The open-source OHIF Viewer was then integrated into the clinical trials imaging informatics platform to replace the workstation-based viewer. In 2022, the clinical trials software was exclusively commercially licensed to a new company, Yunu. The development and support teams joined the company, where Dr. Harris serves part-time as co-founder and Chief Science Officer. Yunu is now expanding and further refining the software based on feedback from their broad user base. Yunu is one of hundreds of commercial and academic project building upon the OHIF open-source web viewer.
Continued Funding Will Help Meet Users’ Evolving Needs
Development of the OHIF viewer was initially funded by a combination of grants from the National Cancer Institute (NCI) and the Chan Zuckerberg Initiative, academic-industry partnerships and institutional support. While the original NCI project came to an end in 2020, Harris and colleagues applied for and were awarded a five-year sustainment grant in 2023, also from the NCI. They are now planning a variety of enhancements using the further funding.
Most notably, they will add capabilities for advanced imaging applications. These will include frameworks allowing integration of common frameworks for machine learning analysis; for server-side rendering for large datasets, such as dual-energy CT and breast tomosynthesis datasets; and for displaying, annotating and segmenting slide microscopy images. Other new tools will enable image registrations between studies, for example, and mobile-responsive design.
With other enhancements, the researchers will aim to simplify both installation and usage for end users and to improve the OHIF viewer support infrastructure.
The Platform Can Also Aid in Tackling the Challenges of Working Remotely
The COVID-19 pandemic upended ideas of the traditional workplace, with huge swaths of the US and global populations shifting to working from home during the pandemic. And the trend has continued as the world has otherwise returned to a semblance of normalcy. Today, in the US, nearly 13 percent of full-time employees do their jobs from home, according to Forbes Advisor.
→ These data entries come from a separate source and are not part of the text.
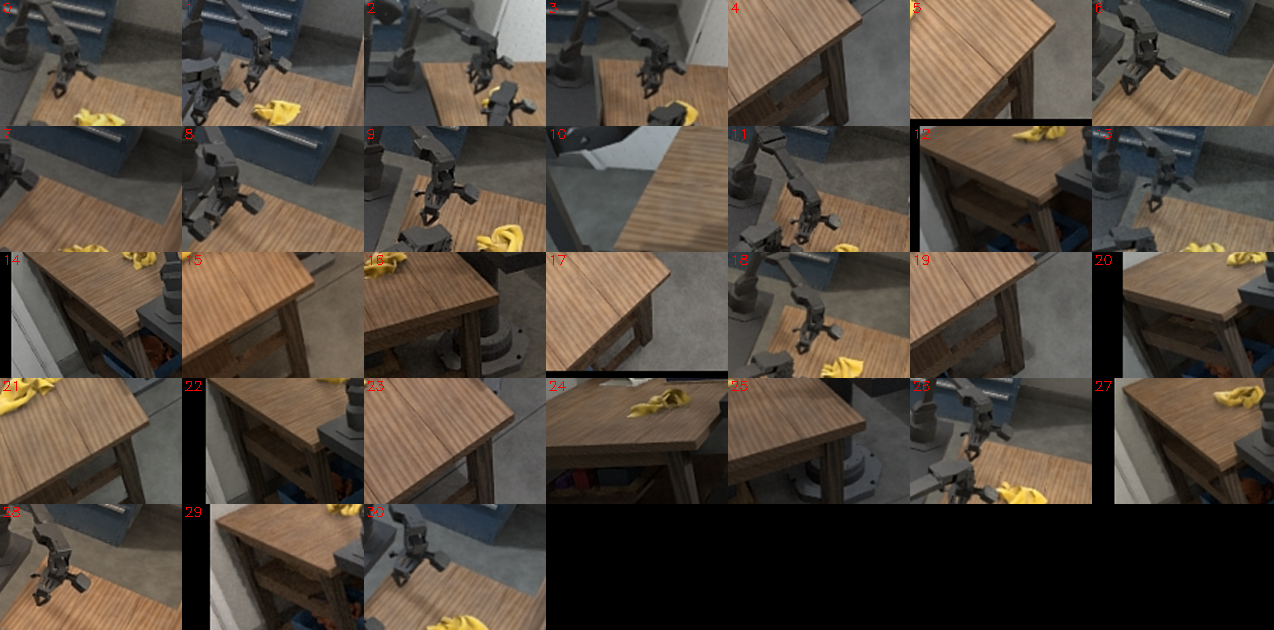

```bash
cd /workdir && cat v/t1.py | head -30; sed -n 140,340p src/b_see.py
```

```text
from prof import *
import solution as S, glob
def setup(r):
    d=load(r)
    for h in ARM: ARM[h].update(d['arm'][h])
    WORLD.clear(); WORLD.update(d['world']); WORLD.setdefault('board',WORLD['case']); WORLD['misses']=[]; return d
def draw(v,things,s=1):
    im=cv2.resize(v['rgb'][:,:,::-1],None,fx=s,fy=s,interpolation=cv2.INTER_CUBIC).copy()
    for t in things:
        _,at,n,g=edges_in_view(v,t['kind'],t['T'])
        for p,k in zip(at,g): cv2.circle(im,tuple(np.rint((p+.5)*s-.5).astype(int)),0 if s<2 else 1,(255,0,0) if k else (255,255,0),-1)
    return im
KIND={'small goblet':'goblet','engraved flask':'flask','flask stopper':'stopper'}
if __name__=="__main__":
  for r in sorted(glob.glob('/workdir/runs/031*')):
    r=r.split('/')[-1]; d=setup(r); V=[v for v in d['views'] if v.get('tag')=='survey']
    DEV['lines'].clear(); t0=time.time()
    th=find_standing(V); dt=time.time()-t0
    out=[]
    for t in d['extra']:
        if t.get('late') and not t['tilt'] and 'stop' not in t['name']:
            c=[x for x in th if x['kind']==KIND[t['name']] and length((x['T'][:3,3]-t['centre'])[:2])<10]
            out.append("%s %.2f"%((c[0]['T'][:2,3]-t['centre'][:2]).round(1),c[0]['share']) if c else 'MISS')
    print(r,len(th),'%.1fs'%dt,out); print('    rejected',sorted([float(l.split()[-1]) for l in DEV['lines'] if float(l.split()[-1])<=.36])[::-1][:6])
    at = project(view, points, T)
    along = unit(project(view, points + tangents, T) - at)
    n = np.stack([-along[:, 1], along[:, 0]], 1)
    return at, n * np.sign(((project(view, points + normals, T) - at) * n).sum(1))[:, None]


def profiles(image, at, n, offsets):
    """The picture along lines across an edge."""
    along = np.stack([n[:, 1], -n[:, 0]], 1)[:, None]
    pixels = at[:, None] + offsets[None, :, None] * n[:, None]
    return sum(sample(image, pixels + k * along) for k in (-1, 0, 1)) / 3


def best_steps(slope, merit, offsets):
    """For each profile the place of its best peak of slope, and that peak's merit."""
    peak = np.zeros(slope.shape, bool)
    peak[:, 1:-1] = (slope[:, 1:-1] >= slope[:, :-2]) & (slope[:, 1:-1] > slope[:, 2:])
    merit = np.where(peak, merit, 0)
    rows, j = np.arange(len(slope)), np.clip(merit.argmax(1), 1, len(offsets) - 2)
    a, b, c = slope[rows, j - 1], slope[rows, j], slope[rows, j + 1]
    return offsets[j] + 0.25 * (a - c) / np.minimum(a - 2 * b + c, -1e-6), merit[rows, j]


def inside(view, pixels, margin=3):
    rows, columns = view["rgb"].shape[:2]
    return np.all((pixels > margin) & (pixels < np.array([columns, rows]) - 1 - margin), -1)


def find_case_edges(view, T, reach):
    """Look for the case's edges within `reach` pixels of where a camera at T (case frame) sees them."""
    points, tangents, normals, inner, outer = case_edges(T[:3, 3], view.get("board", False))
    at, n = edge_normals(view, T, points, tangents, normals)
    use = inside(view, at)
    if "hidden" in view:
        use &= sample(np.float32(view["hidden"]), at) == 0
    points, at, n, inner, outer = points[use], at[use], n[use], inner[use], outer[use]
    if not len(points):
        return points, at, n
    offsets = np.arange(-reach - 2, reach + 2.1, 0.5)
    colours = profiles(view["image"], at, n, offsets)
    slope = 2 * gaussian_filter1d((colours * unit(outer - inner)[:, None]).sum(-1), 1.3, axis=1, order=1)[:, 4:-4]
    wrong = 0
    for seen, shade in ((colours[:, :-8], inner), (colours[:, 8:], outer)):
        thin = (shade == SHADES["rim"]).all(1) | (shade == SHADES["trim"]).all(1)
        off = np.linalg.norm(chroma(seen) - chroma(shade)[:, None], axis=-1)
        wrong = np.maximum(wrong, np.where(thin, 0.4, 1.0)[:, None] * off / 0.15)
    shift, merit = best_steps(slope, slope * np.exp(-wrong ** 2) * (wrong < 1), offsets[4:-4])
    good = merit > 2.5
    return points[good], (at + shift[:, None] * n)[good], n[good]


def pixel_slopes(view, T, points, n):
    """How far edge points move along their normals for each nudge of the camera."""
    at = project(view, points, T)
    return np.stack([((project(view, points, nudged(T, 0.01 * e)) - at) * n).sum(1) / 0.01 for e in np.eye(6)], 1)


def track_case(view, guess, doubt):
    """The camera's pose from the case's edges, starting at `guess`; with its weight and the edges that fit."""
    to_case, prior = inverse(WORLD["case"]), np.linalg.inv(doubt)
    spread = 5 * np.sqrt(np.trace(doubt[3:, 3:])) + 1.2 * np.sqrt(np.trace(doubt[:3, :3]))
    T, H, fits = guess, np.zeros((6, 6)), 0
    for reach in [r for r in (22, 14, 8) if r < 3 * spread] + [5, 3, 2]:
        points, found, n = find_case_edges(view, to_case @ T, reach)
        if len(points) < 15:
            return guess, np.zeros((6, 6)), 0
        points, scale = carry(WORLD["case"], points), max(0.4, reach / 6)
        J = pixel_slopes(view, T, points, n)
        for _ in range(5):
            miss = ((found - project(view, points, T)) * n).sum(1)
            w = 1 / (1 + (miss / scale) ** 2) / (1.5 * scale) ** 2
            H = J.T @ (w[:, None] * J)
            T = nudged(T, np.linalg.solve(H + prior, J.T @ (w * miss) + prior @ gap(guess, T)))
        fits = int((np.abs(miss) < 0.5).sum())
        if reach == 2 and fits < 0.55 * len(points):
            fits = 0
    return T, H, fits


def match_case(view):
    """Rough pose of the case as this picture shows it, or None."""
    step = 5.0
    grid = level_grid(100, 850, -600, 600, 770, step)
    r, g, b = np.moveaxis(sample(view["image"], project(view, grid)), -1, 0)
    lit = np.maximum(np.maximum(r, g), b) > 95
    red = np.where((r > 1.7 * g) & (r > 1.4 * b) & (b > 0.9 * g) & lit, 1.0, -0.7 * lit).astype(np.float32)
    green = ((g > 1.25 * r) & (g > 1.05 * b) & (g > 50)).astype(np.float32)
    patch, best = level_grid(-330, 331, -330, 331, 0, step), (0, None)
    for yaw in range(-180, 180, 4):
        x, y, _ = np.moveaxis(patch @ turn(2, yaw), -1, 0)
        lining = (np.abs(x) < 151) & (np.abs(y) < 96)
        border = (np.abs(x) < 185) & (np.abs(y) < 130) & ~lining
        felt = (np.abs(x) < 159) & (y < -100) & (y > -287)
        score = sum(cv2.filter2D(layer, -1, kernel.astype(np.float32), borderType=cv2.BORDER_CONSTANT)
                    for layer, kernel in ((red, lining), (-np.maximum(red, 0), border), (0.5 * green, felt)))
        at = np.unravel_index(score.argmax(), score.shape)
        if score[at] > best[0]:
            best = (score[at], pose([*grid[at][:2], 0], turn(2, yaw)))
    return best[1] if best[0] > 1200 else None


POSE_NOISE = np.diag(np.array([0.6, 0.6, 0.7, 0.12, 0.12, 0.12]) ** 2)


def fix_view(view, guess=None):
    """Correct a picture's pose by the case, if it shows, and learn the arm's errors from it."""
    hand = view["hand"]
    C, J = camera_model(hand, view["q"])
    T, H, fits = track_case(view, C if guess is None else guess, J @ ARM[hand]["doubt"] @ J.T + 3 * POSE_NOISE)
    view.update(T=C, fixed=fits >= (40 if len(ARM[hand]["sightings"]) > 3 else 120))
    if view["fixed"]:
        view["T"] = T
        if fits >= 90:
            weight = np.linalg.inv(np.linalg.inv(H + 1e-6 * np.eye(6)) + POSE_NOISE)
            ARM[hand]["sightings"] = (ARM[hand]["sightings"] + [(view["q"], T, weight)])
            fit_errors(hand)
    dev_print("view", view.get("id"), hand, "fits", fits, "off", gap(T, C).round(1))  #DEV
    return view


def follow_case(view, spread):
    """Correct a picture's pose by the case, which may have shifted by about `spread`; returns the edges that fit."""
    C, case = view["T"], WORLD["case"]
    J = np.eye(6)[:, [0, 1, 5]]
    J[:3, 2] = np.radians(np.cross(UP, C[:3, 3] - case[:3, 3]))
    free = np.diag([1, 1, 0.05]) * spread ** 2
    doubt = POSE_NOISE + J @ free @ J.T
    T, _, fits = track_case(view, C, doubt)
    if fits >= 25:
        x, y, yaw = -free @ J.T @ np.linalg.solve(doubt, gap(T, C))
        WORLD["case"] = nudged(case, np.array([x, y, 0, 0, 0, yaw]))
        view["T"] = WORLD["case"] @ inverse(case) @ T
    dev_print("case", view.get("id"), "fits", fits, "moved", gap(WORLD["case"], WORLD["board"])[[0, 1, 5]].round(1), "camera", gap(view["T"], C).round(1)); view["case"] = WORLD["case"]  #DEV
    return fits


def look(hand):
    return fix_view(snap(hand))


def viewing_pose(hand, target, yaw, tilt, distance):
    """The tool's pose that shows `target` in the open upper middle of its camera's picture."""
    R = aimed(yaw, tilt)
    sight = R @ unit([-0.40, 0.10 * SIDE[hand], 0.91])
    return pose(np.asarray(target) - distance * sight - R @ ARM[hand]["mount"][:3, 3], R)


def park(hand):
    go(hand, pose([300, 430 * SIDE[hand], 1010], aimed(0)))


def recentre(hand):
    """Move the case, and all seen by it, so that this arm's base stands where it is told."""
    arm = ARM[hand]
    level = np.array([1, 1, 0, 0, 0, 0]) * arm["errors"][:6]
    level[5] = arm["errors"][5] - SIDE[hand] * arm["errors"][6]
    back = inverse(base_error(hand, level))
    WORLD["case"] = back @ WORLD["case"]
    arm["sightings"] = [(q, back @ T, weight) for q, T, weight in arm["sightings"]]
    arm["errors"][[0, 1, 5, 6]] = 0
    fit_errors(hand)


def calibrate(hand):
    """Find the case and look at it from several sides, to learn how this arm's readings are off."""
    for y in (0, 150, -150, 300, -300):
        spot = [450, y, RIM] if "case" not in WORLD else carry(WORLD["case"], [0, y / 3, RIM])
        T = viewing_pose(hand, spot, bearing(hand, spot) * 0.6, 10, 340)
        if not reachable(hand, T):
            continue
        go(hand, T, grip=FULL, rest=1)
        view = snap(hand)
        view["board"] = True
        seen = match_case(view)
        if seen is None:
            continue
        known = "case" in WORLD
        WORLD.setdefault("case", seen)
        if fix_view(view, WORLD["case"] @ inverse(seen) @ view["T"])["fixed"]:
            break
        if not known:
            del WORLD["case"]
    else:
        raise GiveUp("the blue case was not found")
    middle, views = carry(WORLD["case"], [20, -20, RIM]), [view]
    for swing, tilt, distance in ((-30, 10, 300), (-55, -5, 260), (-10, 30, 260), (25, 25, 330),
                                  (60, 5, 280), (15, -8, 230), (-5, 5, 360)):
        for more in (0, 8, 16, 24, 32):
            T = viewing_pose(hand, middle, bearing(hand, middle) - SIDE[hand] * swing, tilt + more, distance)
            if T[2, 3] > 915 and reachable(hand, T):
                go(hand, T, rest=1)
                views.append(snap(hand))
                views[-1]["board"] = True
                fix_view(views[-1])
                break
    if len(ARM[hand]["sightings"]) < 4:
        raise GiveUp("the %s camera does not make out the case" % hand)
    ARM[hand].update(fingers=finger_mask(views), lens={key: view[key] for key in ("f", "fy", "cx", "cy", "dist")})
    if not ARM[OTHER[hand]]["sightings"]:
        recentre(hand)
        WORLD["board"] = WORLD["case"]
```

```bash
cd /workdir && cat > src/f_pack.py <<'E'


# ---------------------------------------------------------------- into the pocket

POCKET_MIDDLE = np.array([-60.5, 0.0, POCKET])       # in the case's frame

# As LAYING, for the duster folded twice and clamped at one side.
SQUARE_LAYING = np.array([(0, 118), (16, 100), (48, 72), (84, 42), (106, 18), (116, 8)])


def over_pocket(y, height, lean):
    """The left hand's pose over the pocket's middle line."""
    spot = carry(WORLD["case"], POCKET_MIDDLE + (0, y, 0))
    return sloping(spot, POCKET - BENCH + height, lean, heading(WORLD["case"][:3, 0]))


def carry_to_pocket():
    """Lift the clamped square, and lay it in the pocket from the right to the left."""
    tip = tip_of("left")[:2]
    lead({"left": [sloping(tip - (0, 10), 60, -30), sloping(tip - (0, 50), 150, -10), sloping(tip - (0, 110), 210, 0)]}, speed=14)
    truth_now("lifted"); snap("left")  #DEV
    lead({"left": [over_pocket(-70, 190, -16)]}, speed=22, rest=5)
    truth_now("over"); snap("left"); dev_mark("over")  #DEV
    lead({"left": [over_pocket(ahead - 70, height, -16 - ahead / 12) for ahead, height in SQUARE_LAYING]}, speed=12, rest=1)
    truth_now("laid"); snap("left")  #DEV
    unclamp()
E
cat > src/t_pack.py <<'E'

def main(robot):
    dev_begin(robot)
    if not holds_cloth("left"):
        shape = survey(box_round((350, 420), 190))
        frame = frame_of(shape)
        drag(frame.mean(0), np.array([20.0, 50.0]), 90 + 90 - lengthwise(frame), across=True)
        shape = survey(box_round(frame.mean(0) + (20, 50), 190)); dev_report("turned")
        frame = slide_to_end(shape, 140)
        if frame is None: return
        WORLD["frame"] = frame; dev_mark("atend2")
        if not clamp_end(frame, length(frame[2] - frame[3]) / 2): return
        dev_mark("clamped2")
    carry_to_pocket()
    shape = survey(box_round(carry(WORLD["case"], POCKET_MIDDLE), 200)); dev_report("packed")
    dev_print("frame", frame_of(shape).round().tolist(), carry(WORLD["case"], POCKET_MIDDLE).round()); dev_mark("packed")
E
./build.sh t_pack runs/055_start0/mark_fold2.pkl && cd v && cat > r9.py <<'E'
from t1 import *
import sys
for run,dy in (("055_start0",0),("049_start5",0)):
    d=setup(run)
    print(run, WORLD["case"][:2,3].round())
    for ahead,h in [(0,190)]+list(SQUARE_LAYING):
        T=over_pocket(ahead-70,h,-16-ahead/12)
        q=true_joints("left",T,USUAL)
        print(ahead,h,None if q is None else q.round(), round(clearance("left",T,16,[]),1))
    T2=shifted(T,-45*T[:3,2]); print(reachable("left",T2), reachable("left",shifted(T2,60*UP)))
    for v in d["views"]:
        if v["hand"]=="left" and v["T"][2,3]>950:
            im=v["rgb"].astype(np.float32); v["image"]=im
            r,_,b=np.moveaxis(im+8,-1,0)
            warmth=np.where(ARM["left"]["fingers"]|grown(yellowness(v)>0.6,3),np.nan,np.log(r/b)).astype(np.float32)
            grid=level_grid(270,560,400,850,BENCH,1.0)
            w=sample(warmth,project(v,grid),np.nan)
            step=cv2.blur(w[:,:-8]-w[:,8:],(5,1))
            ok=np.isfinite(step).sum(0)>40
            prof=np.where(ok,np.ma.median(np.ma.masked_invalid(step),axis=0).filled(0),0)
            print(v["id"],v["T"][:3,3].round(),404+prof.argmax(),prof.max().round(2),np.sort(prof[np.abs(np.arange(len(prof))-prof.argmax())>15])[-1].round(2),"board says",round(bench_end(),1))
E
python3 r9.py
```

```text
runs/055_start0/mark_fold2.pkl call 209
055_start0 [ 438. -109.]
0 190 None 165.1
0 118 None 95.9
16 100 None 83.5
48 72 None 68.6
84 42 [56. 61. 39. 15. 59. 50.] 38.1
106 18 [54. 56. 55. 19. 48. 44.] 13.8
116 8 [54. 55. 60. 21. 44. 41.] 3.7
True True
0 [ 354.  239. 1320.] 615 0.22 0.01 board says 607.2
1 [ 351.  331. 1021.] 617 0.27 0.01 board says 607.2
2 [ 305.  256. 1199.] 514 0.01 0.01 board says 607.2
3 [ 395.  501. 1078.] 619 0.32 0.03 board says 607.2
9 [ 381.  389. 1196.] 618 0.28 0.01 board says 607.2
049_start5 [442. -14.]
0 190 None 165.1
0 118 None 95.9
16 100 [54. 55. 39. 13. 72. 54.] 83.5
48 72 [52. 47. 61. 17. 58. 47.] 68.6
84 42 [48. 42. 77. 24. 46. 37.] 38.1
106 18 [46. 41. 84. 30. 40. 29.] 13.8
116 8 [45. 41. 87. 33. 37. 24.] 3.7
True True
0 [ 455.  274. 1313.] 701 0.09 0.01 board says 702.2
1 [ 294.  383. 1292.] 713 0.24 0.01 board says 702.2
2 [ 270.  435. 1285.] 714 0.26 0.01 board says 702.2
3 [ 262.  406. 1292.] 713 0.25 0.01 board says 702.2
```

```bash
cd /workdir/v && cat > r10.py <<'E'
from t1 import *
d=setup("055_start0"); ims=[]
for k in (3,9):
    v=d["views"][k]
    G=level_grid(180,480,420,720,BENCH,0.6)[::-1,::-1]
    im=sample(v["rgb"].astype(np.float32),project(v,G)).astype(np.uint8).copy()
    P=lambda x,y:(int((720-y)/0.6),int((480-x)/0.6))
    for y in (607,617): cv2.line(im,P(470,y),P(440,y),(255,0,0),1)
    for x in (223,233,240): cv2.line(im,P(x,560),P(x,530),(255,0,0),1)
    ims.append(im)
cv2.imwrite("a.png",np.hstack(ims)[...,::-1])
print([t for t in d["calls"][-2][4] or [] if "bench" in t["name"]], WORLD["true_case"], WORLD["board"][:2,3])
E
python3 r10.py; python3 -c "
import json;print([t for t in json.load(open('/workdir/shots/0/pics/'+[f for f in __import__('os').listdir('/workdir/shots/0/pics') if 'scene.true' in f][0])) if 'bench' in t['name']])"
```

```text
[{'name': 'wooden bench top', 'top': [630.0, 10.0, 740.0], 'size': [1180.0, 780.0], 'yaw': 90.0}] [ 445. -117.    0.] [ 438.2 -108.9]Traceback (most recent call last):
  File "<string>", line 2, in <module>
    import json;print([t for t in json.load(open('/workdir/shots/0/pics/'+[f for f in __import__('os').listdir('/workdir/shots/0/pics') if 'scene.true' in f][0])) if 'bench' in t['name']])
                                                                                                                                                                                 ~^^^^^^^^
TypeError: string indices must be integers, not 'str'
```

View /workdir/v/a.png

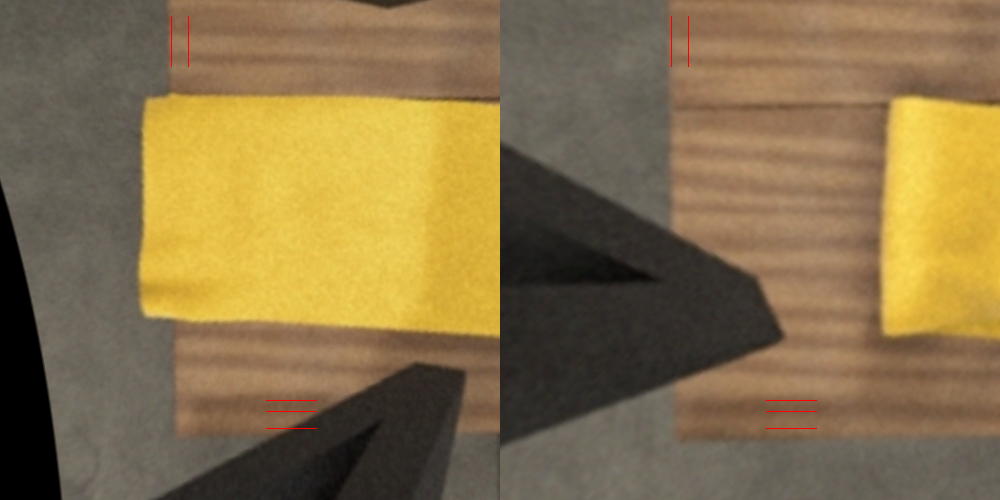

By 2025, the number of remote workers will reach an estimated 32.6 million: roughly 22 percent of the American workforce.
Many radiologists have joined this migration to the home office, even in the post-COVID world, when providing care remotely is no longer strictly a matter of patient and physician safety.
Working from home offers radiologists the same benefits as enjoyed by other employees following a remote or hybrid model: lower stress, better health, improved work-life balance. But it also comes with challenges. Not least of these are challenges related to using applications that can only be accessed from within hospital networks or are installed on specific workstations. “Dialing in” using VPN can help, but this also has its fair share of frustrations, especially when working with large datasets.
Here as well, the web-based OHIF framework offers a host of advantages, including image accessibility, ease of use, and the potential for collaboration and extensibility. And its benefits for radiologists working remotely will surely only improve with further development.